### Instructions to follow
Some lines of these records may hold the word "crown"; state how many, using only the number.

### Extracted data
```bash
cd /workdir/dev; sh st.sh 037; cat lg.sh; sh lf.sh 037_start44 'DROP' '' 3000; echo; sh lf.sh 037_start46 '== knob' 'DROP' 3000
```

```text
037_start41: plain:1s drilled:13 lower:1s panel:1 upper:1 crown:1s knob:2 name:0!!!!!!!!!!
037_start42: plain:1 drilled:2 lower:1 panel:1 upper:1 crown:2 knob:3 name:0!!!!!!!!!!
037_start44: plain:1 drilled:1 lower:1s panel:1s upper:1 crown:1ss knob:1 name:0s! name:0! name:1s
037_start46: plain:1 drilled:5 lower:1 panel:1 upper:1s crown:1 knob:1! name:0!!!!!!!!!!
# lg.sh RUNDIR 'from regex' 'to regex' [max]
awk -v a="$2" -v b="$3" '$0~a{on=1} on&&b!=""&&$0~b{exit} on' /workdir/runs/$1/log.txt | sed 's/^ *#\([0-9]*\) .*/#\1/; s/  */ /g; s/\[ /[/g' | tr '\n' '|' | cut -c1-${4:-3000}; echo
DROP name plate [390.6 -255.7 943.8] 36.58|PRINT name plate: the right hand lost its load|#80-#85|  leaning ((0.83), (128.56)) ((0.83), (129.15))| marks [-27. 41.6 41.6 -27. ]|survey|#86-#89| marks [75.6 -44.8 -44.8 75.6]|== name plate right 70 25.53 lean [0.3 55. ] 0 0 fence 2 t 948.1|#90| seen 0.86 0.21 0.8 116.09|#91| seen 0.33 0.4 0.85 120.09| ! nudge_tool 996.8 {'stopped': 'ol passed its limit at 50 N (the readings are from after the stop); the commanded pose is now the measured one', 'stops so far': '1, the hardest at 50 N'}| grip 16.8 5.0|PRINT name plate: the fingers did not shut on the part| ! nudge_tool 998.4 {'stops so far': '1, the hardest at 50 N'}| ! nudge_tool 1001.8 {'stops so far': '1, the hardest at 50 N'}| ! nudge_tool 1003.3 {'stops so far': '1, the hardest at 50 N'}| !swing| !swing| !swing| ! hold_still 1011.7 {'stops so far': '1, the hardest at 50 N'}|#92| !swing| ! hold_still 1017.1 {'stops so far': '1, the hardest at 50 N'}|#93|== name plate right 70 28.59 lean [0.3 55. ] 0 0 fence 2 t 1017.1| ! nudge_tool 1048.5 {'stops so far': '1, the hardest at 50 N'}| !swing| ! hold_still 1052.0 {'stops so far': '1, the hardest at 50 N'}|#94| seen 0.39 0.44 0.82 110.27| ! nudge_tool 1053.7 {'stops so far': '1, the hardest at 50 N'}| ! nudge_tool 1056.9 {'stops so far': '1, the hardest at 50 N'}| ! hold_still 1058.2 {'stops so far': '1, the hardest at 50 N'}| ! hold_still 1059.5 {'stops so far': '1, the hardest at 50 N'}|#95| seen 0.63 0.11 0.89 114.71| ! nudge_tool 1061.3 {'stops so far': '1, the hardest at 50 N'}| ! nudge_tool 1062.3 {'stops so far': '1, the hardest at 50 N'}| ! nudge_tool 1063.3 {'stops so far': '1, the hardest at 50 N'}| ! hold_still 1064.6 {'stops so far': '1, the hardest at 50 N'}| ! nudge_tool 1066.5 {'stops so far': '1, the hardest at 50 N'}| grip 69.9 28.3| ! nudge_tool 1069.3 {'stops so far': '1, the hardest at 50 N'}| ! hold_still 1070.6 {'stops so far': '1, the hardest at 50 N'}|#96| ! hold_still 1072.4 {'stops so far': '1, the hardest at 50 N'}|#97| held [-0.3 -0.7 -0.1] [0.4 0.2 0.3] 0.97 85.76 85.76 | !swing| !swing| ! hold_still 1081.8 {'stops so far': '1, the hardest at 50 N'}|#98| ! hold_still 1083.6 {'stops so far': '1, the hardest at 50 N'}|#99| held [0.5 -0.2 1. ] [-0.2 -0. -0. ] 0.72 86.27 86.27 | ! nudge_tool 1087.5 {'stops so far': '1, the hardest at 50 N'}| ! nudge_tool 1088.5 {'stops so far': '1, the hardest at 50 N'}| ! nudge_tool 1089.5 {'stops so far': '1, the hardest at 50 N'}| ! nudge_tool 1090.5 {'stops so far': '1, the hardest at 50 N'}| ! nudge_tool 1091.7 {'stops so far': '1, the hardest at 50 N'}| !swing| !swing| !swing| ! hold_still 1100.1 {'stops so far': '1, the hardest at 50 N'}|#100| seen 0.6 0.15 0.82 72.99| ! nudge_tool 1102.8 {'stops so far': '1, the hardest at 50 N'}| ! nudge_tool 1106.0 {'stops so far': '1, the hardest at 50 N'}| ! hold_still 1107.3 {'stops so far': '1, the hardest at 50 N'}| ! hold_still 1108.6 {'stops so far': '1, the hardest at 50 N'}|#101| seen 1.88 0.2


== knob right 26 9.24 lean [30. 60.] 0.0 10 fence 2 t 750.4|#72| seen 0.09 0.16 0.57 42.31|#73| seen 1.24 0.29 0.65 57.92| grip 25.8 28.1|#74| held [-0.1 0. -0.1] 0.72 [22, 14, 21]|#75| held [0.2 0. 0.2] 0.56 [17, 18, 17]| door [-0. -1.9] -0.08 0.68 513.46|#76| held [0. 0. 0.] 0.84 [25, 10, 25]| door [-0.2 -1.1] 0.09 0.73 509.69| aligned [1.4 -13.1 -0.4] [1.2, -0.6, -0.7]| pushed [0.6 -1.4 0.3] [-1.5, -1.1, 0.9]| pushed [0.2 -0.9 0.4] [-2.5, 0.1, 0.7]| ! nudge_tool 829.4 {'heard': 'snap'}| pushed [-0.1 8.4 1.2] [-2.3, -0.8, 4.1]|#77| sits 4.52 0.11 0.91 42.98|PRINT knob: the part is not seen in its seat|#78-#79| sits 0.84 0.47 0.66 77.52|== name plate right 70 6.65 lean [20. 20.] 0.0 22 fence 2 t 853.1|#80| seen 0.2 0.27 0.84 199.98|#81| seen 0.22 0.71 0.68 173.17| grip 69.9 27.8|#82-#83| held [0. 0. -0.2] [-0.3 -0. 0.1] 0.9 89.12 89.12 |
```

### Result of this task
4